Twitter itself may or may not suit your business, but it’s definitely important to be available on social media in some way or another. Here are some other mistakes you need to avoid.

 

1. Trying to be everywhere at once.

If you have a Twitter account, it’s important that you actually make it valuable and keep it up to date. Same with having a Facebook page. So you need to think about what your priorities are and what suits your company: do you think you can engage with your customers best on Twitter, on Facebook, or somewhere else entirely? You don’t want to have to dash from one site to the other, always trying to catch up. Pick one, and stick to it.

 

2. Failure to engage.

It’s not enough just to tweet out a link or two every so often. When people are looking for you online, they’ll get a strong impression of your activity and engagement just from how often you post. The abandoned Twitter account from 2013 is worse than never having had a Twitter account at all, because it shows that you’ve dropped the ball.

 

3. Paid followers.

There’s all kinds of services that promise followers to inflate your follower counts on sites like Twitter. It might sound appealing – after all, it’ll make you look popular, right? But there’s no real point in doing it. It can make your profile look spammy, rather than popular, and suggest that your account has no real value. You need to build followers organically, by posting useful content. Better a smaller follower account than thousands of spambots.

 

4. Failure to interact with your followers.

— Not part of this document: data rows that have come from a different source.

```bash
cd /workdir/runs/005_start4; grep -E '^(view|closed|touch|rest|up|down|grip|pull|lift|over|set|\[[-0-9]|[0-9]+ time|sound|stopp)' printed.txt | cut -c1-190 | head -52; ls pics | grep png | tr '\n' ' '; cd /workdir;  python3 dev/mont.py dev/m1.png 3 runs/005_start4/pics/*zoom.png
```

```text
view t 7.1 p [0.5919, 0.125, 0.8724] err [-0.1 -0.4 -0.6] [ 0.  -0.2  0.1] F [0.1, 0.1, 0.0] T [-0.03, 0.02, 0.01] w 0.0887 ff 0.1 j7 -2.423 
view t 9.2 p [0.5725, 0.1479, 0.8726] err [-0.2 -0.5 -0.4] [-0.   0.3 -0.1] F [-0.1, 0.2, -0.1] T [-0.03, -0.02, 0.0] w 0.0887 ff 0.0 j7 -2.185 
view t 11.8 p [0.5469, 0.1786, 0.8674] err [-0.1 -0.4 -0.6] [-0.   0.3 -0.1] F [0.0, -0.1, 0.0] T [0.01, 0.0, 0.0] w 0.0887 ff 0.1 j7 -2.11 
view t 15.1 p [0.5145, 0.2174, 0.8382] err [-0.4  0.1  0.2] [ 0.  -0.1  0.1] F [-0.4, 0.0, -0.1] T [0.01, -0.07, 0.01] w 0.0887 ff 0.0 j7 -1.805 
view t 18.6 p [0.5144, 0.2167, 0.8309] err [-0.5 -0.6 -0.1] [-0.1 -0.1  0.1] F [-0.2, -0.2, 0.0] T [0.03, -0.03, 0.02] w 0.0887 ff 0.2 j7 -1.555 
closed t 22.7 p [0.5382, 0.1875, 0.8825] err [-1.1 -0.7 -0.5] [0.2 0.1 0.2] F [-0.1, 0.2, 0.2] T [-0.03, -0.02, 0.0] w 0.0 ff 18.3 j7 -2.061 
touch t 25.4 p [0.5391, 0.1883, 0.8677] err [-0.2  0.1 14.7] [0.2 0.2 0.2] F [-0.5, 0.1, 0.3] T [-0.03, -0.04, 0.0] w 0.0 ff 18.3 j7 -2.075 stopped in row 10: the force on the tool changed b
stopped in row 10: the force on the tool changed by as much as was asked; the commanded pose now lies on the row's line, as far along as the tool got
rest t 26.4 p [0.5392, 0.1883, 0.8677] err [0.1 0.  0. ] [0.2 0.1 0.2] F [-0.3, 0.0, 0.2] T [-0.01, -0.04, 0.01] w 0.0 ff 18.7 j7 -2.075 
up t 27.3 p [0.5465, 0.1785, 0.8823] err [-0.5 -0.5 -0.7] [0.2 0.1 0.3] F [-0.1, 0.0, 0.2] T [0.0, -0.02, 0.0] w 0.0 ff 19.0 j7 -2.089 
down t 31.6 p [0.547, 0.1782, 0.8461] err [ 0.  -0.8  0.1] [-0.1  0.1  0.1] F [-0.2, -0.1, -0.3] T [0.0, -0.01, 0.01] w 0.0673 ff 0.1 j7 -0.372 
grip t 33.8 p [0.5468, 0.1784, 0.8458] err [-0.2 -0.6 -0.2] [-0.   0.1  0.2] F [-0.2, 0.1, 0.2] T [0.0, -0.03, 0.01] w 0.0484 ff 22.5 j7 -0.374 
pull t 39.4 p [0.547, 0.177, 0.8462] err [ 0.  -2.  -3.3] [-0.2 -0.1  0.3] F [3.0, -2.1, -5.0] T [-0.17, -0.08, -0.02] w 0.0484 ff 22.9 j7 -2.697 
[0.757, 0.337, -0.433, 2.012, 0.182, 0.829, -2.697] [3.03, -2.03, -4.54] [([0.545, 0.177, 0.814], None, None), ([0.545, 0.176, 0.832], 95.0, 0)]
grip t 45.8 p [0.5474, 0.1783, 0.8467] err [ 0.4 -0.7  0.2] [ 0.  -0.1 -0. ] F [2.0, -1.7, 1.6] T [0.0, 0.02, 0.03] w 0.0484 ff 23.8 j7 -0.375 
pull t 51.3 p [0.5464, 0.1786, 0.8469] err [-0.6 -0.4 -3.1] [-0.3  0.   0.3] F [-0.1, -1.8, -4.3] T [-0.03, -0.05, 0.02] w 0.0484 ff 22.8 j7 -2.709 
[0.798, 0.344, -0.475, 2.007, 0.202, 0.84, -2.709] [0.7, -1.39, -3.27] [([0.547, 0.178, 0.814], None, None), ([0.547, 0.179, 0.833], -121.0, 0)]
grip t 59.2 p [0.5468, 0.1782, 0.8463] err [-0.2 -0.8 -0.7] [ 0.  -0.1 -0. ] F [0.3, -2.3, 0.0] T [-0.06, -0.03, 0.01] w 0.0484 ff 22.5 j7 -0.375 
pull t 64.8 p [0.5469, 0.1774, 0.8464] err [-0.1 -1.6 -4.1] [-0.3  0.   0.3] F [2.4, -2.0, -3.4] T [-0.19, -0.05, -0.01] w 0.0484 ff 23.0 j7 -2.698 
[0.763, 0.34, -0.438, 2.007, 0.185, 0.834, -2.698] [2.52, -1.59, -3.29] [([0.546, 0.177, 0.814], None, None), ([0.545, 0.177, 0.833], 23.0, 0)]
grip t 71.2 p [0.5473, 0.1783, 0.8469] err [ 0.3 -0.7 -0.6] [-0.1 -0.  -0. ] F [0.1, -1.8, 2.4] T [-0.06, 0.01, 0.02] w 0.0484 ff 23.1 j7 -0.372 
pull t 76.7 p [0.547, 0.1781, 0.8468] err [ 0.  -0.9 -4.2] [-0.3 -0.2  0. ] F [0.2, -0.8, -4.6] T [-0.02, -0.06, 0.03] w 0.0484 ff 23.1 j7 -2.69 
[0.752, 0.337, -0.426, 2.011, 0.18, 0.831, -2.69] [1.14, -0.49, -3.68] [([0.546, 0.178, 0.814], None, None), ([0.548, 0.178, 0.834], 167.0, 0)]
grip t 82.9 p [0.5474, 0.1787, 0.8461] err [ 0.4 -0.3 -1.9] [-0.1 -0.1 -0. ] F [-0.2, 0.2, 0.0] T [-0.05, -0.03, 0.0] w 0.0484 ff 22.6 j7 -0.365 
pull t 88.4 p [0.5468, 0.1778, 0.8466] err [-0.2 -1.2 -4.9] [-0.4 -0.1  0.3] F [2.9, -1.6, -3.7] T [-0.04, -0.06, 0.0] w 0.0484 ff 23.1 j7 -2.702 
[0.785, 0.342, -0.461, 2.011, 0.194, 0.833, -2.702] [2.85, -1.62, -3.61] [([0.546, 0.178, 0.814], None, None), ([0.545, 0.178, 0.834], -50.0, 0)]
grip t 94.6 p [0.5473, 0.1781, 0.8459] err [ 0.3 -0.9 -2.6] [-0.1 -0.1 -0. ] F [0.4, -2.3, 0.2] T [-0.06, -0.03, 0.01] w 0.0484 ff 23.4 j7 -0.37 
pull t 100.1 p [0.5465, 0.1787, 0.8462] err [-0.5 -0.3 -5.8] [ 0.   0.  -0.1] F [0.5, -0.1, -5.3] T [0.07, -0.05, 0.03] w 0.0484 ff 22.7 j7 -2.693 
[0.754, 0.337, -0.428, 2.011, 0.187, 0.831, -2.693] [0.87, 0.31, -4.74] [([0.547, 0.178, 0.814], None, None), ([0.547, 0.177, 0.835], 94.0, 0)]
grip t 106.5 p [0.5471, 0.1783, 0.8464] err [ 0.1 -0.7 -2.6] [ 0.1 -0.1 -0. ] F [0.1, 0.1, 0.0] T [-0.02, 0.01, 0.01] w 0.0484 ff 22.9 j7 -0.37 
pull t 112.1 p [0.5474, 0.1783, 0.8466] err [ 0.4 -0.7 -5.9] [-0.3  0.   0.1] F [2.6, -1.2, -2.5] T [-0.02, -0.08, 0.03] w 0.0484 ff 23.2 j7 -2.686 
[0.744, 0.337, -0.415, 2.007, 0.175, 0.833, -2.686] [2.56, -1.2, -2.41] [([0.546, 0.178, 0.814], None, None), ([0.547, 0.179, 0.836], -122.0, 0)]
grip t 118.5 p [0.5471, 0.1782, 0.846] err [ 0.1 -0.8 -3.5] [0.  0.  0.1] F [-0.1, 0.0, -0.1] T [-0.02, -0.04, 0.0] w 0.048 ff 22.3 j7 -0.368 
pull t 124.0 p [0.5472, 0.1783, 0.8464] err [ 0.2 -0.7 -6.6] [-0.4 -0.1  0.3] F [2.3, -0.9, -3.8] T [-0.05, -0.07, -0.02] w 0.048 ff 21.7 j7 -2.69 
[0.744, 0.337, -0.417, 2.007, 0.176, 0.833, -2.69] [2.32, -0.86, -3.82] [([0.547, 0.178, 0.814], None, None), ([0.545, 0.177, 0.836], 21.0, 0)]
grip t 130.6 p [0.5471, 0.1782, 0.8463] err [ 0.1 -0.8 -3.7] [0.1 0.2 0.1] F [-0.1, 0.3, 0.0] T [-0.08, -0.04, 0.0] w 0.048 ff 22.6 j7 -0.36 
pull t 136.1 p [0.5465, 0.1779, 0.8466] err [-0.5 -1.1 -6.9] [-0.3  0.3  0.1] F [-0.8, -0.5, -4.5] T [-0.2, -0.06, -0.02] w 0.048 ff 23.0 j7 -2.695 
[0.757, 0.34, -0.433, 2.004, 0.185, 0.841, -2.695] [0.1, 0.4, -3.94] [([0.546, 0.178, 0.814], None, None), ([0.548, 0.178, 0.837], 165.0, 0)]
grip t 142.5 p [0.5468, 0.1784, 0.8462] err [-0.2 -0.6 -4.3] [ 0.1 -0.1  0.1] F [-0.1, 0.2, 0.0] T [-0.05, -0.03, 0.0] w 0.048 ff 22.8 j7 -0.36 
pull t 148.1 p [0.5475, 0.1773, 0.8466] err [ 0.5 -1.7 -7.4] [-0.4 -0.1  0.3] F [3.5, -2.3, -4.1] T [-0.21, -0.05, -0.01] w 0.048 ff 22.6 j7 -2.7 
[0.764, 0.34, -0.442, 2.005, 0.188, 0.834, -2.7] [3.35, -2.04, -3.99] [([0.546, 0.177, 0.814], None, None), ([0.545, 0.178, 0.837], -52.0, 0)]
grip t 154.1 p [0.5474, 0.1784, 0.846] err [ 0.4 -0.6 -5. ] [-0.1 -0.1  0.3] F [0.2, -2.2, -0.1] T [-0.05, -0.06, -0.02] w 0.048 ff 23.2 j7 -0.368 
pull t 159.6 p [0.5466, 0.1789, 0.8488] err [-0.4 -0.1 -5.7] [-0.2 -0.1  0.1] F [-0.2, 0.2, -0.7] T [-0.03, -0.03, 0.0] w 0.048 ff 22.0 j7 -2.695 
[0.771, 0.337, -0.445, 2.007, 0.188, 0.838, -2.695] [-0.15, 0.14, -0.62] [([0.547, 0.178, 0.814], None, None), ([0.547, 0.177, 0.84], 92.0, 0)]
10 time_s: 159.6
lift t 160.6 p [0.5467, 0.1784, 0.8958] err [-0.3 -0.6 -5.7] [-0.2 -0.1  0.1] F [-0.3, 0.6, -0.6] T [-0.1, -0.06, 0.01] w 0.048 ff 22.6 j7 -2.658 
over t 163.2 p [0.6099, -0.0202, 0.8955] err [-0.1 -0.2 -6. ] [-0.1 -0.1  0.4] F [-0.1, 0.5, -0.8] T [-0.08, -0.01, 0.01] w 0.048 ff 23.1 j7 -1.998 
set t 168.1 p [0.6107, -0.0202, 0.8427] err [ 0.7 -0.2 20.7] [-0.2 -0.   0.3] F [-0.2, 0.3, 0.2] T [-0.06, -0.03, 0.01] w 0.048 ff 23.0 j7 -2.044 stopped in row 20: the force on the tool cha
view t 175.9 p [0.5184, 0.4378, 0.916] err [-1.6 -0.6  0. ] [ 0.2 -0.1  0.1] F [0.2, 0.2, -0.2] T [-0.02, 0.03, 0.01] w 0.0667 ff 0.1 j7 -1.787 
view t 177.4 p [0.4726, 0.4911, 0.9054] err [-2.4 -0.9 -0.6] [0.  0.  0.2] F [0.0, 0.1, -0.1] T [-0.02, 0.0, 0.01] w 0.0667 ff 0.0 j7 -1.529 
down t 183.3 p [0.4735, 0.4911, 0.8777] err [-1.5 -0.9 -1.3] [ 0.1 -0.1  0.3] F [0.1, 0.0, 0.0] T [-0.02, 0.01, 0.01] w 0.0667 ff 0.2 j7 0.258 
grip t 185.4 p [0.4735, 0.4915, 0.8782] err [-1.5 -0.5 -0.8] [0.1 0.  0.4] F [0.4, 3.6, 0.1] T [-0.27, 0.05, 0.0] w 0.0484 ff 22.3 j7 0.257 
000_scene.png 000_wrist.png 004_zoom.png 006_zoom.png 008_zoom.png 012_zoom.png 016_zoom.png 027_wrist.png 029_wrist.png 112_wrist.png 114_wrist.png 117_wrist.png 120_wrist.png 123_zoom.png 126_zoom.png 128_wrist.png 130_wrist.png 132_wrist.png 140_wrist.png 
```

If someone sends you a message asking how to do something, you should respond – and promptly. Even if Twitter or Facebook isn’t the best place to answer the question, you should make sure you provide them with enough info to solve their problem – even if that info is just a link to the troubleshooting forum you already have.

 

5. Nothing but tech support.

The questions will probably roll in as soon as you have a social media account. “Hi, how do I retrieve a forgotten password?” “Why do you send me so much email?” “I want to move my account to your service.” It’s important to get answers to all of these out there, but it’s also important that your feed has other, genuine content (especially if all the tech support makes it look like your product is buggy!). Depending on your audience, that might be relevant articles on business matters, or it might be playful tweets with memes and jokes. Gauge your audience.

 

6. Not having a social media manager.

It might seem like overkill, but if your business is going to scale, you need to think about it. You need to have a single person who is nominated to deal with this stuff – even if their main job is just to sign on once a day, answer a couple of queries and then sign off. Someone needs to have ownership of it, or your social media account will be a ghost ship.

 

7. Being overly promotional.

You’ve got an ideal audience on social media – people who are presumably following your account because they want info on your brand and potential offers. But don’t go overboard. If every other tweet is an exhortation to check out the latest deal, it stops being useful to people and just becomes an annoyance that their eyes skip over.

 

8. Forgetting calls to action.

What’s a call to action? It’s what you want your followers to do once they see your post. Want them to retweet it? Say so! Need them to click through to a survey? Put the link right there with the words “click here”. It’s a frantic world and your tweet or post is just whizzing across their dashboard. It might not be visible in five minutes. So let them know what you want them to do, and make it nice and easy to follow through.

 

9. Being vague.

Just tweeting a link isn’t good enough – that won’t get people’s attention. Instead, you want to include a call to action or something which will intrigue them. If you link to a relevant article, then say something about it: “Predicted this back in 2015, remember?”.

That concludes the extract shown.